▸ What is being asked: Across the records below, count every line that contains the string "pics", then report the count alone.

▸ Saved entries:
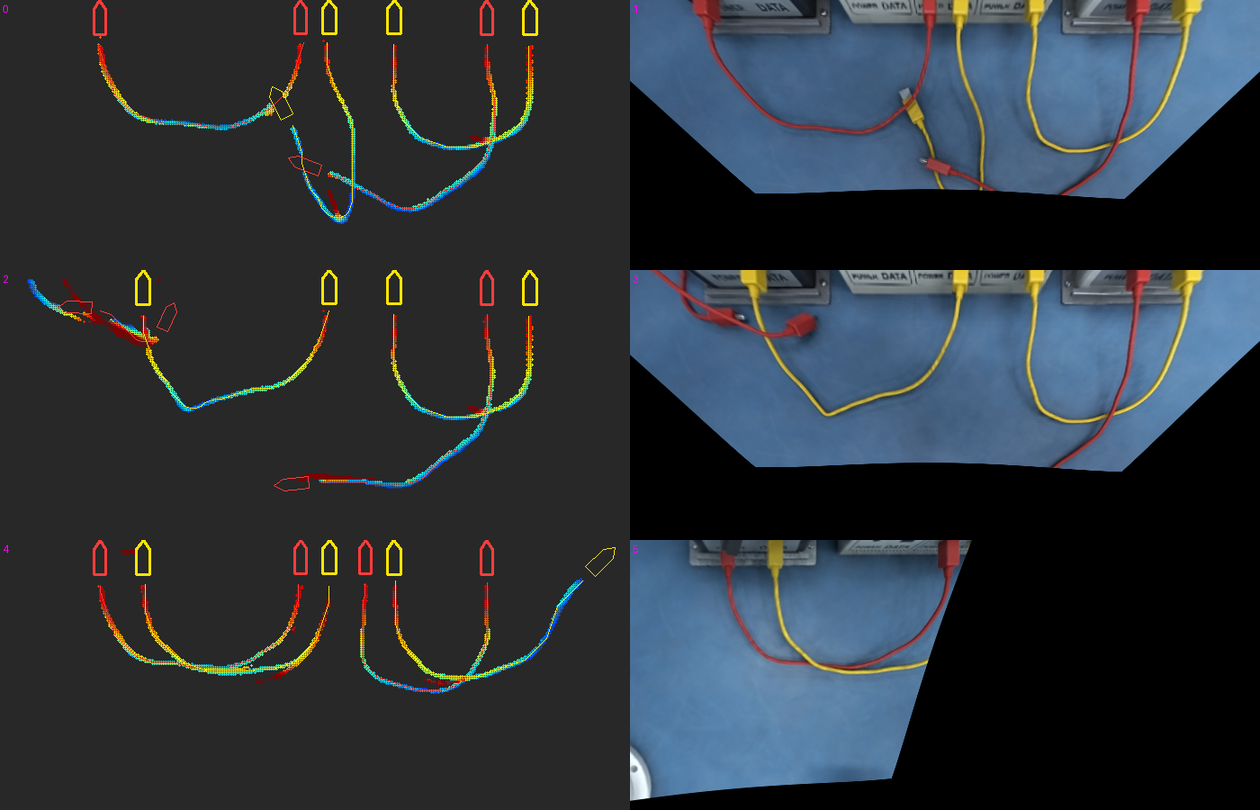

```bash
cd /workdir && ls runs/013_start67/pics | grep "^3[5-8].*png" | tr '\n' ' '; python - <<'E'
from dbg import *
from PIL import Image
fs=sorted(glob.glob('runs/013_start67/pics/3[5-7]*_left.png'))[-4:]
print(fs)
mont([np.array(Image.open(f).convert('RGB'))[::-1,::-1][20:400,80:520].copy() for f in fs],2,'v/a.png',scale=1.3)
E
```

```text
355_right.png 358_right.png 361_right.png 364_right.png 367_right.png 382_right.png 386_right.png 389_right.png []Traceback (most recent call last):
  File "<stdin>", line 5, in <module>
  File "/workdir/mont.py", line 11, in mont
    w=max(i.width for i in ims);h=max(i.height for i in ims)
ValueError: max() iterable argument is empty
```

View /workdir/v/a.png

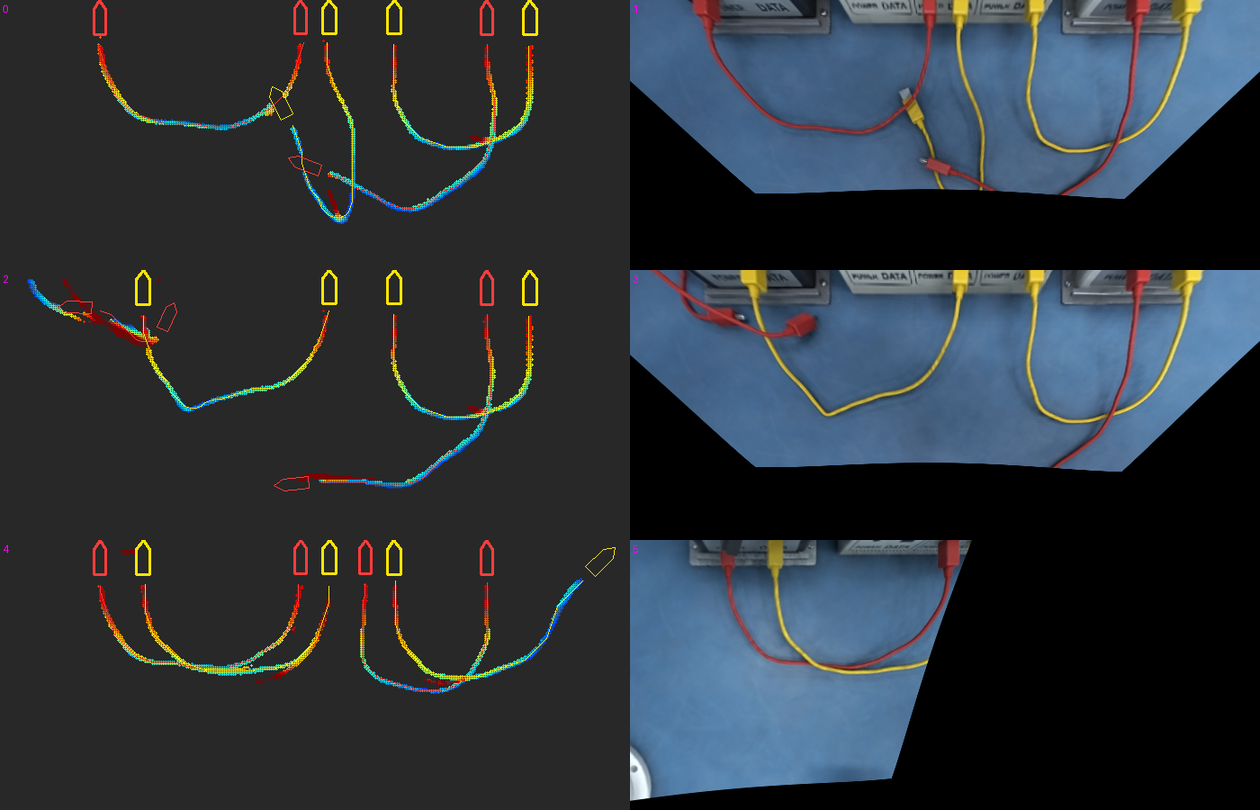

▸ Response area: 2